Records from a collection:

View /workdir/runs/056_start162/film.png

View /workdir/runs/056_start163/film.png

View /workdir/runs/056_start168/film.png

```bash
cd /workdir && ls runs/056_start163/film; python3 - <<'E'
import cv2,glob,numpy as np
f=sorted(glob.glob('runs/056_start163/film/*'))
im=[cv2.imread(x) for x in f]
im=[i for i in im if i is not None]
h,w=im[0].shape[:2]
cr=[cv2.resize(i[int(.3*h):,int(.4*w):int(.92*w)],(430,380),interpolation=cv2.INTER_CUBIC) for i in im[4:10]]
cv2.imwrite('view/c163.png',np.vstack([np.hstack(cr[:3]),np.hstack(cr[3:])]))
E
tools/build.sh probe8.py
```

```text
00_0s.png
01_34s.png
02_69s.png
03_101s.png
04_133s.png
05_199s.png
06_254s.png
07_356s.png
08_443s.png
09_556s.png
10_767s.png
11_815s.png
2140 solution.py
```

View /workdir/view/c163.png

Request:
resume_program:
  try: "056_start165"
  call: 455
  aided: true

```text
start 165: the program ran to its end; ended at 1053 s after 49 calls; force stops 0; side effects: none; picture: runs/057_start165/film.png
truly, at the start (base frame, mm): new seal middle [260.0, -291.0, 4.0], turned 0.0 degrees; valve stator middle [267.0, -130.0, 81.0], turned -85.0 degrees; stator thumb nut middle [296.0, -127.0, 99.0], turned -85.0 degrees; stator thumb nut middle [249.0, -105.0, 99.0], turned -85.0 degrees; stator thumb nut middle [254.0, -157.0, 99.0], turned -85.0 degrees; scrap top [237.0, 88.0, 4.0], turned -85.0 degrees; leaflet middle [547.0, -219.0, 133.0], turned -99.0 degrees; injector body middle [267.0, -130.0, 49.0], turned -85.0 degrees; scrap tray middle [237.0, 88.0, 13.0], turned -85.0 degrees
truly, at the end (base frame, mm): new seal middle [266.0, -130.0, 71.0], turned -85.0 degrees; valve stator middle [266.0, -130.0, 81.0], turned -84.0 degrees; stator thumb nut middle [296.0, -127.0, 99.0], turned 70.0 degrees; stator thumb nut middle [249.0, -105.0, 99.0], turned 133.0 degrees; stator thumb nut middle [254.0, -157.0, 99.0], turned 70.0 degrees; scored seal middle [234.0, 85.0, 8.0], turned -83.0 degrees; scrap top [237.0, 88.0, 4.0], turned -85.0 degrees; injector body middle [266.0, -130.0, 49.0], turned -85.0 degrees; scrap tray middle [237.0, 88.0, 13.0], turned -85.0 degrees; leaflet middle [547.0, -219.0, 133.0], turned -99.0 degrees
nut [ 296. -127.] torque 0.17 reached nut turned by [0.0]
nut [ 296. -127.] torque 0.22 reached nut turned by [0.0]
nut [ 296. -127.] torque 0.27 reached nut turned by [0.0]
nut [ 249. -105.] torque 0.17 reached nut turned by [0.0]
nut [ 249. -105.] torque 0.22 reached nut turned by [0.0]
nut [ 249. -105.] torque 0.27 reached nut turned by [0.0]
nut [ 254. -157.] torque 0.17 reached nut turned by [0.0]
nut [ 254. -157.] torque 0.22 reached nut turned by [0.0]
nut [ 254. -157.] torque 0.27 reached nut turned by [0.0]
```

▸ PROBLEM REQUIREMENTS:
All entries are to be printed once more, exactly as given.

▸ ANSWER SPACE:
View /workdir/runs/056_start162/film.png

View /workdir/runs/056_start163/film.png

View /workdir/runs/056_start168/film.png

```bash
cd /workdir && ls runs/056_start163/film; python3 - <<'E'
import cv2,glob,numpy as np
f=sorted(glob.glob('runs/056_start163/film/*'))
im=[cv2.imread(x) for x in f]
im=[i for i in im if i is not None]
h,w=im[0].shape[:2]
cr=[cv2.resize(i[int(.3*h):,int(.4*w):int(.92*w)],(430,380),interpolation=cv2.INTER_CUBIC) for i in im[4:10]]
cv2.imwrite('view/c163.png',np.vstack([np.hstack(cr[:3]),np.hstack(cr[3:])]))
E
tools/build.sh probe8.py
```

```text
00_0s.png
01_34s.png
02_69s.png
03_101s.png
04_133s.png
05_199s.png
06_254s.png
07_356s.png
08_443s.png
09_556s.png
10_767s.png
11_815s.png
2140 solution.py
```

View /workdir/view/c163.png

Request:
resume_program:
  try: "056_start165"
  call: 455
  aided: true

```text
start 165: the program ran to its end; ended at 1053 s after 49 calls; force stops 0; side effects: none; picture: runs/057_start165/film.png
truly, at the start (base frame, mm): new seal middle [260.0, -291.0, 4.0], turned 0.0 degrees; valve stator middle [267.0, -130.0, 81.0], turned -85.0 degrees; stator thumb nut middle [296.0, -127.0, 99.0], turned -85.0 degrees; stator thumb nut middle [249.0, -105.0, 99.0], turned -85.0 degrees; stator thumb nut middle [254.0, -157.0, 99.0], turned -85.0 degrees; scrap top [237.0, 88.0, 4.0], turned -85.0 degrees; leaflet middle [547.0, -219.0, 133.0], turned -99.0 degrees; injector body middle [267.0, -130.0, 49.0], turned -85.0 degrees; scrap tray middle [237.0, 88.0, 13.0], turned -85.0 degrees
truly, at the end (base frame, mm): new seal middle [266.0, -130.0, 71.0], turned -85.0 degrees; valve stator middle [266.0, -130.0, 81.0], turned -84.0 degrees; stator thumb nut middle [296.0, -127.0, 99.0], turned 70.0 degrees; stator thumb nut middle [249.0, -105.0, 99.0], turned 133.0 degrees; stator thumb nut middle [254.0, -157.0, 99.0], turned 70.0 degrees; scored seal middle [234.0, 85.0, 8.0], turned -83.0 degrees; scrap top [237.0, 88.0, 4.0], turned -85.0 degrees; injector body middle [266.0, -130.0, 49.0], turned -85.0 degrees; scrap tray middle [237.0, 88.0, 13.0], turned -85.0 degrees; leaflet middle [547.0, -219.0, 133.0], turned -99.0 degrees
nut [ 296. -127.] torque 0.17 reached nut turned by [0.0]
nut [ 296. -127.] torque 0.22 reached nut turned by [0.0]
nut [ 296. -127.] torque 0.27 reached nut turned by [0.0]
nut [ 249. -105.] torque 0.17 reached nut turned by [0.0]
nut [ 249. -105.] torque 0.22 reached nut turned by [0.0]
nut [ 249. -105.] torque 0.27 reached nut turned by [0.0]
nut [ 254. -157.] torque 0.17 reached nut turned by [0.0]
nut [ 254. -157.] torque 0.22 reached nut turned by [0.0]
nut [ 254. -157.] torque 0.27 reached nut turned by [0.0]
```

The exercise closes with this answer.